- Nickname: Framarar, The Blues (Icelandic: Þeir Bláu)
- Founded: 1970
- History: Men's team 1970–1987 2010–2013 Women's team 1971–1977
- Location: Reykjavík, Iceland
- Team colors: Blue and White
- Website: fram.is
| Home | Away |

= Fram Reykjavík Basketball =

Körfuknattleiksdeild Fram (English: Fram's basketball department) was the basketball department of Knattspyrnufélagið Fram, located in Reykjavík, Iceland.

==Men's basketball==
===History===
In 1973 Fram participated in the first edition of the Icelandic Second Division and became its first winner.

From the following season, the 1974–75 season, Fram Reykjavík began their leadership in the First Division and their series of wins which ended in the 1985–86 season when they won their fourth title.

Fram's best season came in 1981–1982 when the team won the Icelandic cup and finished second in the Úrvalsdeild. The basketball department disbanded after the 1986–87 season but had a brief revitalization in the 2010s, playing three seasons in the Second Division from 2010 to 2013 and making it to the playoffs in 2012 and 2013.
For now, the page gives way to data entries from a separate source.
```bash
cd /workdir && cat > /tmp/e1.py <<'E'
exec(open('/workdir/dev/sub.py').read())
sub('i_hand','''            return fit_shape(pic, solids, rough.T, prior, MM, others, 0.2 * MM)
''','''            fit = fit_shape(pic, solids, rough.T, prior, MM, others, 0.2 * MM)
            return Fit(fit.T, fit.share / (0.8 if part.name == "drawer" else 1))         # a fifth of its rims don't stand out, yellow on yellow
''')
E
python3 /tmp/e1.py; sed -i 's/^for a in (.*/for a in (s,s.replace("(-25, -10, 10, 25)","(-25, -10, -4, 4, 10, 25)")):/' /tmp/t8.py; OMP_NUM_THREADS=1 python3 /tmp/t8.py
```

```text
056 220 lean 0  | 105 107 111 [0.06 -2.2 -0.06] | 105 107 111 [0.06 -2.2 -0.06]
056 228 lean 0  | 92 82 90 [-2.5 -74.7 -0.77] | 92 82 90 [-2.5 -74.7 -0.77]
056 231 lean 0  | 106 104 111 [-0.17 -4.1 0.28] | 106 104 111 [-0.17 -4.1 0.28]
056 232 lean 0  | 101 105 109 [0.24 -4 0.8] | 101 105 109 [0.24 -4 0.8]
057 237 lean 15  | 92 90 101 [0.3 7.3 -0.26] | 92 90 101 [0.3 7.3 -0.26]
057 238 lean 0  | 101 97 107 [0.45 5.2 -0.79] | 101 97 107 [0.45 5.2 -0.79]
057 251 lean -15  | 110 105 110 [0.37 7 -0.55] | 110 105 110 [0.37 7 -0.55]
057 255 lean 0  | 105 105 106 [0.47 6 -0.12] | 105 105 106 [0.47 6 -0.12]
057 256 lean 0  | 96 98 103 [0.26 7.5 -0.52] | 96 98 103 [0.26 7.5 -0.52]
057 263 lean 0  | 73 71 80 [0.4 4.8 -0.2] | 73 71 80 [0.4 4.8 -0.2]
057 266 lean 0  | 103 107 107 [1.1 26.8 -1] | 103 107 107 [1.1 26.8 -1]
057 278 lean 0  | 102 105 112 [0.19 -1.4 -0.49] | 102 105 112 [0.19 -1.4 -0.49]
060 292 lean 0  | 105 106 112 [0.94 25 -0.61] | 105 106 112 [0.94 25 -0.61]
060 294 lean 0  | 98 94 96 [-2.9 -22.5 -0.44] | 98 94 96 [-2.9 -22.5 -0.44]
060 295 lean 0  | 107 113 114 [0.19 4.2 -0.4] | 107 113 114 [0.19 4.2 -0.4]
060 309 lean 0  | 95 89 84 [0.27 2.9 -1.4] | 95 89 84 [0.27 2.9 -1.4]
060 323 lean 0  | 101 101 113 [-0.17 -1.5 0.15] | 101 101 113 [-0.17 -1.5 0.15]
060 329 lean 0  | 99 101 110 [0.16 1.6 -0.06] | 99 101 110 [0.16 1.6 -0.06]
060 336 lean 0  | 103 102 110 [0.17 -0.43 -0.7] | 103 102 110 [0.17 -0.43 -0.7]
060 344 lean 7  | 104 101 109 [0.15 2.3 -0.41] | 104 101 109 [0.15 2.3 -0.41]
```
===Honours, trophies and achievements===
- Icelandic Cup (1):
  - 1982
- Icelandic Division I (4):
  - 1974–75, 1978–79, 1980–81, 1985–86
- Icelandic Division II (1):
  - 1973–74

===Notable players===

| Criteria |
|---|
| To appear in this section a player must have either: Set a club record or won an individual award while at the club; Played at least one official international match for their national team at any time; Played at least one official NBA match at any time.; |

==Women's basketball==
===History===
Fram's women's basketball department was founded in March 1971. The club fielded a women's senior team in the Icelandic tournament for the first and only time during the 1976–77 season. The team folded after the annual Reykjavík Basketball Tournament in the fall of 1977.